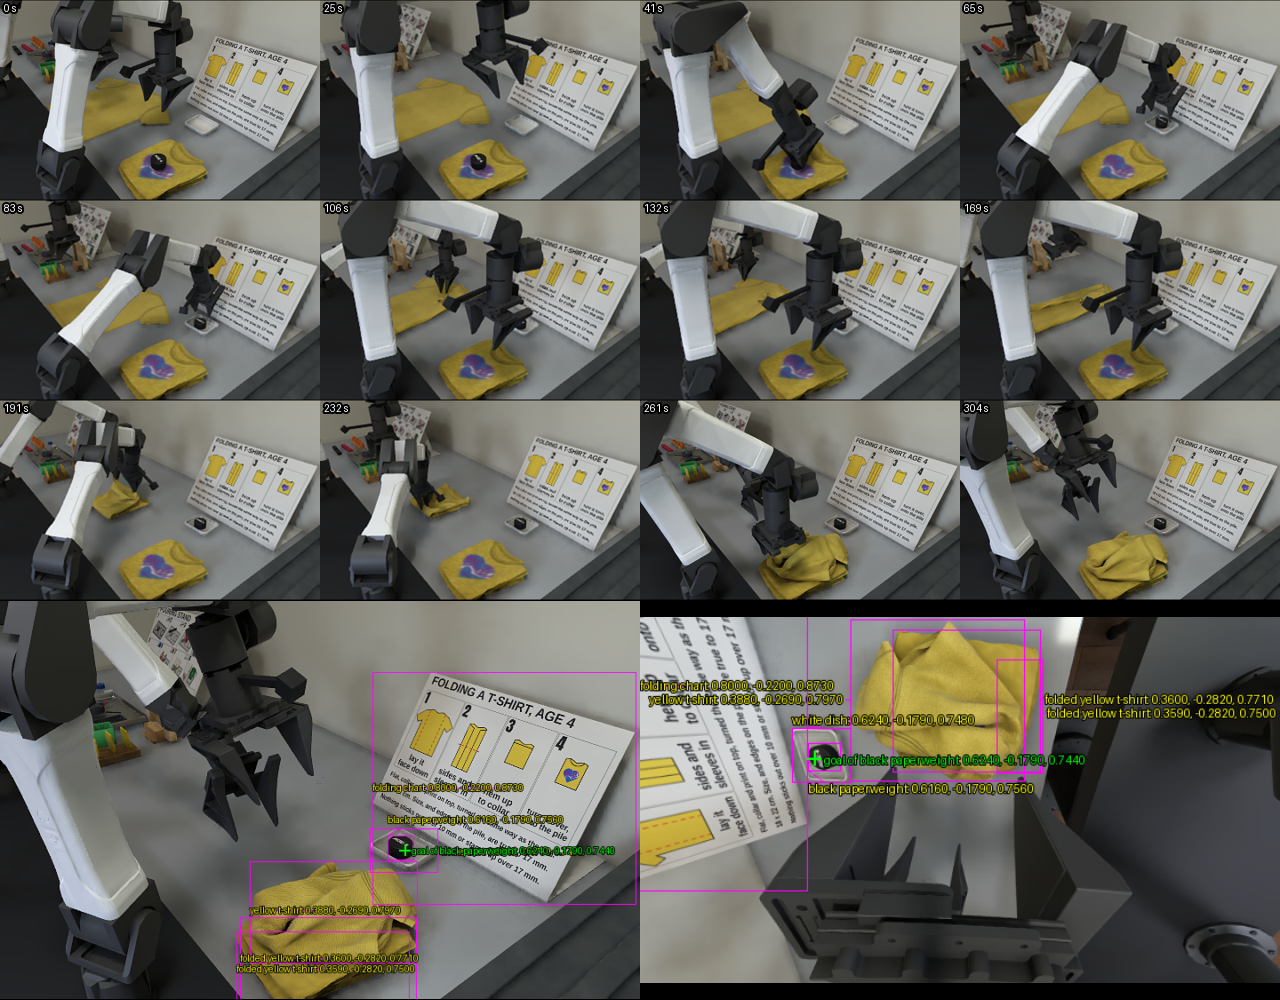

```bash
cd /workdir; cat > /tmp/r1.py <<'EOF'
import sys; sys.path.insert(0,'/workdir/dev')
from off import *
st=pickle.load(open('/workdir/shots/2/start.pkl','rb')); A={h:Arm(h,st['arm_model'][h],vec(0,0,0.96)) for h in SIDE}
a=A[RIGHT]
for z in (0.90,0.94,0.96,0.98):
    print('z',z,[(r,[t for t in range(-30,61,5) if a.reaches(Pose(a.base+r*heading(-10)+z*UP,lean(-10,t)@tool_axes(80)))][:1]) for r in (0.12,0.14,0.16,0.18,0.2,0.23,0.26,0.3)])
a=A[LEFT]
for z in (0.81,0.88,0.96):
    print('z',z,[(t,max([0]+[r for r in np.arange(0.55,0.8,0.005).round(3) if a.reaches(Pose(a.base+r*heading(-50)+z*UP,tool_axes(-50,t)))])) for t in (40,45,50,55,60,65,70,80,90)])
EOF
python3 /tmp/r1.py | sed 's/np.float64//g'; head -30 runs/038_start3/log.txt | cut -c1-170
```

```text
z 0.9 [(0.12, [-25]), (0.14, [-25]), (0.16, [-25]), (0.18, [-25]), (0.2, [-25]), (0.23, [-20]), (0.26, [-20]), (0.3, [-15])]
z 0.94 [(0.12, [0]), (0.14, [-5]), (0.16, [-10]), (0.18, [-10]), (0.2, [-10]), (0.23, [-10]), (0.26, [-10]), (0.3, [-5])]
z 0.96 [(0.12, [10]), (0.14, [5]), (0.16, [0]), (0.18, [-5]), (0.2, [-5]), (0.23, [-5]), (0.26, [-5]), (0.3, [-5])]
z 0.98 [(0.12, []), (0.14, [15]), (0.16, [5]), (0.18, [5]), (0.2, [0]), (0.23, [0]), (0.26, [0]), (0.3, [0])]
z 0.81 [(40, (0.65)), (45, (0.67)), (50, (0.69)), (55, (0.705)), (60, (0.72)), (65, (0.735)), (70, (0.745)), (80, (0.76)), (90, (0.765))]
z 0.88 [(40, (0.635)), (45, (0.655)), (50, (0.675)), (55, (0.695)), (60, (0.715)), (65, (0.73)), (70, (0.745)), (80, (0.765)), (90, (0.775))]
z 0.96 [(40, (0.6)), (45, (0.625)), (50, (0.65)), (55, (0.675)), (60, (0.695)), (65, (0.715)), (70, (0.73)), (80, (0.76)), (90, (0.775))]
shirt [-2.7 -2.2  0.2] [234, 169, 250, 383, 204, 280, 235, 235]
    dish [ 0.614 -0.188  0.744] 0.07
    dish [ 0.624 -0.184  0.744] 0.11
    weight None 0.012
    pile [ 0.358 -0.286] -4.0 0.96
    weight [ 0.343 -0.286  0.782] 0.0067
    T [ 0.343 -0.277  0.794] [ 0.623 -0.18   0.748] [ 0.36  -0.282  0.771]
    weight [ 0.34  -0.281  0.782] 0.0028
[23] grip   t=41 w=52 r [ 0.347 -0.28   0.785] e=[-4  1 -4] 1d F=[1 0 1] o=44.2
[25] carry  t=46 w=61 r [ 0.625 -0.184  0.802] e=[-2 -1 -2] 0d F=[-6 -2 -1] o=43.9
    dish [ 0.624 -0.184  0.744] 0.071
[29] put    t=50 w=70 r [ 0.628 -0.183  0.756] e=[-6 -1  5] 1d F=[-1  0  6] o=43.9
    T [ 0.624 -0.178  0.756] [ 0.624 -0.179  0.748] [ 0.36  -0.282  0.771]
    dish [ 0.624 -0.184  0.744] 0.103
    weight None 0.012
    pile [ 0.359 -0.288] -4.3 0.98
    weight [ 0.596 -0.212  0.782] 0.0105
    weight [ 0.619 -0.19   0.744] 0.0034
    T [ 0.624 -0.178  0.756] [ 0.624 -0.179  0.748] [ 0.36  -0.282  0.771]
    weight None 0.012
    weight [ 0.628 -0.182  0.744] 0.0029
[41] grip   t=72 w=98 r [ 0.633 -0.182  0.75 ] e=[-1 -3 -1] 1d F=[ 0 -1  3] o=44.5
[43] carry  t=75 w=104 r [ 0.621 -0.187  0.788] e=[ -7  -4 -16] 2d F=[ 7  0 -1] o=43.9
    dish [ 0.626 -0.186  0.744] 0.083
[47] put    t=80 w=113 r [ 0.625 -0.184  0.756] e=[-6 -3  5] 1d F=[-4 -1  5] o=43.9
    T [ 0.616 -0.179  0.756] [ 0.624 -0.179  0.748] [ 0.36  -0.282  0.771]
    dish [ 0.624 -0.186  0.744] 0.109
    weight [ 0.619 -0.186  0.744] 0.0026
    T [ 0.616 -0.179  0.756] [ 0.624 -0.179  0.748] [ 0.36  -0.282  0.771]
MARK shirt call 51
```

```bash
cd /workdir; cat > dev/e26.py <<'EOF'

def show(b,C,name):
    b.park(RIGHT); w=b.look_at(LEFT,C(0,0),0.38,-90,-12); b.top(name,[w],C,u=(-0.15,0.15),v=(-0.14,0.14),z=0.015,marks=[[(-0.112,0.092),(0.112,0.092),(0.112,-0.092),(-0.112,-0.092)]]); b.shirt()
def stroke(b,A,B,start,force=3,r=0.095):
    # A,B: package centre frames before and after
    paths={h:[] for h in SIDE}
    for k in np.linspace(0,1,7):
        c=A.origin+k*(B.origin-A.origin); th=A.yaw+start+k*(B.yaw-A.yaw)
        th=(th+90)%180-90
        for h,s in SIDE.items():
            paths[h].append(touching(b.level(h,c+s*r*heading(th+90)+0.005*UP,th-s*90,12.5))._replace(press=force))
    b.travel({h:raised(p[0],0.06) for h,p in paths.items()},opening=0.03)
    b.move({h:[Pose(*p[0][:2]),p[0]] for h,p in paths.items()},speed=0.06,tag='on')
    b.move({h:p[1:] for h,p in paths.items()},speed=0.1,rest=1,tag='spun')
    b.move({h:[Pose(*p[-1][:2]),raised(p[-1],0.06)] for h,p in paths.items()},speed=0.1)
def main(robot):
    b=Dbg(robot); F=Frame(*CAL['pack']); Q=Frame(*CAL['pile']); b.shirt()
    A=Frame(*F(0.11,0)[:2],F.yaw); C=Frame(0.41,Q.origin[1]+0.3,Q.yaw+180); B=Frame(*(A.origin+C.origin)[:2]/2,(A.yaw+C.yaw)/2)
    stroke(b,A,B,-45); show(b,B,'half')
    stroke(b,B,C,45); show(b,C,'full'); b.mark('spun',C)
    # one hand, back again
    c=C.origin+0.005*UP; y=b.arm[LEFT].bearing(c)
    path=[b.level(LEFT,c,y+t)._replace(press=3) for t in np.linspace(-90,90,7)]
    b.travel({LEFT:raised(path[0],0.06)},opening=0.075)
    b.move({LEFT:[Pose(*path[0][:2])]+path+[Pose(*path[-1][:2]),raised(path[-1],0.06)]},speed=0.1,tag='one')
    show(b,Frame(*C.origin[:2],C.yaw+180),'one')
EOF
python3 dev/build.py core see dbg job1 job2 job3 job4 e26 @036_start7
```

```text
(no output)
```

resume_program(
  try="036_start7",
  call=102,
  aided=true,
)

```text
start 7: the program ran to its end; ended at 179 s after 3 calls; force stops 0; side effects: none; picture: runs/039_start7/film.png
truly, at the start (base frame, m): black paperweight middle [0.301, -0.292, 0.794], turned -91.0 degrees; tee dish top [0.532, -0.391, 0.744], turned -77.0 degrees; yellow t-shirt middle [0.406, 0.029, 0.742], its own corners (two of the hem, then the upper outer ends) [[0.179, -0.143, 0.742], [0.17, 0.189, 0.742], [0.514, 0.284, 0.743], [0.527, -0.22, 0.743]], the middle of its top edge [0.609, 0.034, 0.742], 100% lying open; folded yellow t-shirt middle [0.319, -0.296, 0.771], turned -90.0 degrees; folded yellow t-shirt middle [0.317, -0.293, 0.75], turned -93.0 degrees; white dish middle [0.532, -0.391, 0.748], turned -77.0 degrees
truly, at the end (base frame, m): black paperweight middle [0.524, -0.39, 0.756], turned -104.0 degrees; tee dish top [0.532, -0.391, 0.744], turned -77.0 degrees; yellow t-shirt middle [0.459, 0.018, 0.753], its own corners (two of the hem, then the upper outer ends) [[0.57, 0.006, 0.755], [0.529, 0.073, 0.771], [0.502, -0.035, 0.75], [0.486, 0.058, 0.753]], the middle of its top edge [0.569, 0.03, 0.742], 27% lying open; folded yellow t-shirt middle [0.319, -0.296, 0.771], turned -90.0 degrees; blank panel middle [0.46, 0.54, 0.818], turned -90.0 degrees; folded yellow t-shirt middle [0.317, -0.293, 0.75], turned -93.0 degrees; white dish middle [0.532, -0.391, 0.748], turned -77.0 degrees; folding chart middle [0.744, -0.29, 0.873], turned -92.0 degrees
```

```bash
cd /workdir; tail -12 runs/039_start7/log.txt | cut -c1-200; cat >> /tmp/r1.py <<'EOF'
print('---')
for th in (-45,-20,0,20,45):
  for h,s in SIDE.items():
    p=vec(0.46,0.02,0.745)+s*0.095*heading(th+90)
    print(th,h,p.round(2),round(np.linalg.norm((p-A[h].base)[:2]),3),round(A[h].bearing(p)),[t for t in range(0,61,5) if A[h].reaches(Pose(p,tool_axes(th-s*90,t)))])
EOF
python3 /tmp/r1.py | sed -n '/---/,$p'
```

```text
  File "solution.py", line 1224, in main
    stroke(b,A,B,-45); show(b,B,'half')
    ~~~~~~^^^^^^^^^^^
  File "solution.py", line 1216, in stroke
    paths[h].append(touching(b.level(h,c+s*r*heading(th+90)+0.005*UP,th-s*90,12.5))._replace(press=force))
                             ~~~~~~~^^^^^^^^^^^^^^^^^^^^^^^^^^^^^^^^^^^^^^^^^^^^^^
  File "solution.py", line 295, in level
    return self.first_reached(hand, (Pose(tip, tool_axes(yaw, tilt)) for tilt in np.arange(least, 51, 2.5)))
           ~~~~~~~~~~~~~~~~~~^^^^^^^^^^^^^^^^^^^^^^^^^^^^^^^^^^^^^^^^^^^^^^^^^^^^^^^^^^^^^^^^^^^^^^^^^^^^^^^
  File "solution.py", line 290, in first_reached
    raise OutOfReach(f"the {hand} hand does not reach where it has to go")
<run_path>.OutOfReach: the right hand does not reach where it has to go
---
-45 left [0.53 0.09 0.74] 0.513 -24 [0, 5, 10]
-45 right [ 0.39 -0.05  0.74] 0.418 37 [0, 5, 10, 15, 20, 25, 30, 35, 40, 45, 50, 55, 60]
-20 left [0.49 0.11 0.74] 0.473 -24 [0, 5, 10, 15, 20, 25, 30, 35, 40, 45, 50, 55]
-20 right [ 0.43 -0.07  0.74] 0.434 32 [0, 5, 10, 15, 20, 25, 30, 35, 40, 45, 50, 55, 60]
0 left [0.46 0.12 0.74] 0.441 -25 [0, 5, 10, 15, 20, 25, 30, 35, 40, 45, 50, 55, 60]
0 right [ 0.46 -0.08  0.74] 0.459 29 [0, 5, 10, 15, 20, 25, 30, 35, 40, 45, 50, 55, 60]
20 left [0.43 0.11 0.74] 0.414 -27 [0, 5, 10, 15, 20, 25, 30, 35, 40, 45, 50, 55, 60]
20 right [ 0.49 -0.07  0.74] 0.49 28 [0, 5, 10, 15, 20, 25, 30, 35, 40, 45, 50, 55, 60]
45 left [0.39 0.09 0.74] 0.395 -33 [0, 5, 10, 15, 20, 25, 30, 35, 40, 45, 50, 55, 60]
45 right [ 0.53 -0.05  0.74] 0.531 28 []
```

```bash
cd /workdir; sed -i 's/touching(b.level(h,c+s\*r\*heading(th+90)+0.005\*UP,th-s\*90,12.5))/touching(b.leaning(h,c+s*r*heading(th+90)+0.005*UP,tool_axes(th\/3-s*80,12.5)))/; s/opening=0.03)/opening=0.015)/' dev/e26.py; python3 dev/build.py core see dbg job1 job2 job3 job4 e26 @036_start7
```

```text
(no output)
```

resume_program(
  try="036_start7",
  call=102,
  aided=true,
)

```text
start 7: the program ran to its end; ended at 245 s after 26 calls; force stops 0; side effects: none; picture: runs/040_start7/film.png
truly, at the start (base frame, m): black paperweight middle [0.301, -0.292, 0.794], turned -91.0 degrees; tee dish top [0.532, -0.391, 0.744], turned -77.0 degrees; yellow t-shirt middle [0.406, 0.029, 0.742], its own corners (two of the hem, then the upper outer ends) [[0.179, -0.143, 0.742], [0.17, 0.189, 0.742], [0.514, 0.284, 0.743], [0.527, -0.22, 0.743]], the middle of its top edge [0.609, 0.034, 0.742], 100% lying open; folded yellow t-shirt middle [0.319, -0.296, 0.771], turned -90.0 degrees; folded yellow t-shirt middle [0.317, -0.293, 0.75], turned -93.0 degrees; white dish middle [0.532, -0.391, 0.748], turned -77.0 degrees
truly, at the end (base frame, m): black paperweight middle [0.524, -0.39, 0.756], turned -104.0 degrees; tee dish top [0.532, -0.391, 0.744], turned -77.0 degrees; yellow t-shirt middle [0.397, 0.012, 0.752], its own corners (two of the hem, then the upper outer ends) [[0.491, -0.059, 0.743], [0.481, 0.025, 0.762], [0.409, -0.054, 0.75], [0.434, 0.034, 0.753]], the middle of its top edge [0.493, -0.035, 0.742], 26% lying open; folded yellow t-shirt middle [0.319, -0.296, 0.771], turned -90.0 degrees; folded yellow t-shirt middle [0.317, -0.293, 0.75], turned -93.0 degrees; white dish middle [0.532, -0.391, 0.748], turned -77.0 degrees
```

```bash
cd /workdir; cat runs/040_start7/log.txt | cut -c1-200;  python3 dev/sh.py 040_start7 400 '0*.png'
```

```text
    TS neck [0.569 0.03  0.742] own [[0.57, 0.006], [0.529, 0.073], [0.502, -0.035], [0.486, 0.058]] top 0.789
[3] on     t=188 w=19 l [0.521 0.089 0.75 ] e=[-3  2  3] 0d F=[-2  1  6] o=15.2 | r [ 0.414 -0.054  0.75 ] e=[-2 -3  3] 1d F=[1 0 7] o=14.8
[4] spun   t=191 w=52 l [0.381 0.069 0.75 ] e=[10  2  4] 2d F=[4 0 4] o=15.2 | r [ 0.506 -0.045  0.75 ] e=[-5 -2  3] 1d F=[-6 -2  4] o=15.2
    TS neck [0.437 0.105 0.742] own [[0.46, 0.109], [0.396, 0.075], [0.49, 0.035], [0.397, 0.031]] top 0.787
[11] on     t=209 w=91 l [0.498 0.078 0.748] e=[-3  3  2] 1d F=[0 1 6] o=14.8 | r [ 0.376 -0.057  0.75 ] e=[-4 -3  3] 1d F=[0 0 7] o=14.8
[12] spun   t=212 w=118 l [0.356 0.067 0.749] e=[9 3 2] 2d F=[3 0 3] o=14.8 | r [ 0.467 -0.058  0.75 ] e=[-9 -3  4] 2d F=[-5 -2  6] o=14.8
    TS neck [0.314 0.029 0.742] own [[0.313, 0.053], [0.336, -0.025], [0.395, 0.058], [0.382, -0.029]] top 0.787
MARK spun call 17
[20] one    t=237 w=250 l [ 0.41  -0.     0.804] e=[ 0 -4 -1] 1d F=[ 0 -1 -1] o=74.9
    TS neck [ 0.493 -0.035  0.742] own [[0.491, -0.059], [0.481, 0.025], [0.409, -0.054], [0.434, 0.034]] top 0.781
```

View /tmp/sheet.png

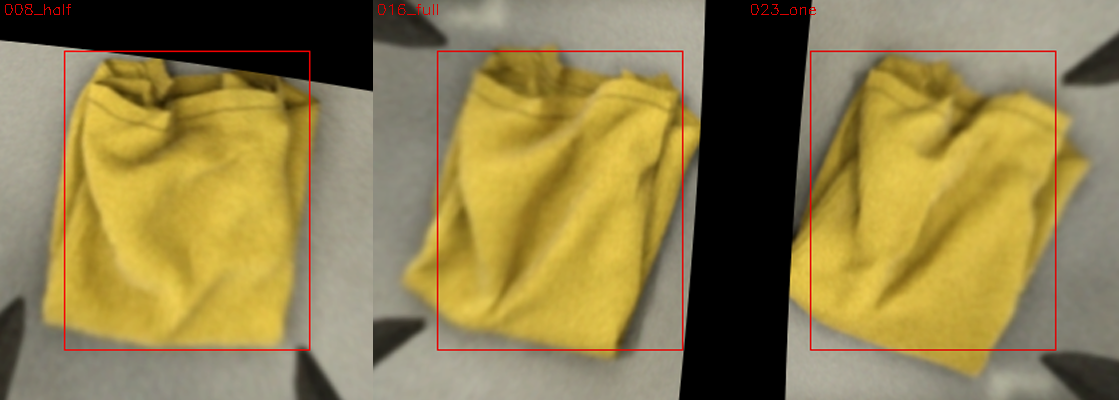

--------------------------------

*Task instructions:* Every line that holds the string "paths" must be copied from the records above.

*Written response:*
    paths={h:[] for h in SIDE}
            paths[h].append(touching(b.level(h,c+s*r*heading(th+90)+0.005*UP,th-s*90,12.5))._replace(press=force))
    b.travel({h:raised(p[0],0.06) for h,p in paths.items()},opening=0.03)
    b.move({h:[Pose(*p[0][:2]),p[0]] for h,p in paths.items()},speed=0.06,tag='on')
    b.move({h:p[1:] for h,p in paths.items()},speed=0.1,rest=1,tag='spun')
    b.move({h:[Pose(*p[-1][:2]),raised(p[-1],0.06)] for h,p in paths.items()},speed=0.1)
    paths[h].append(touching(b.level(h,c+s*r*heading(th+90)+0.005*UP,th-s*90,12.5))._replace(press=force))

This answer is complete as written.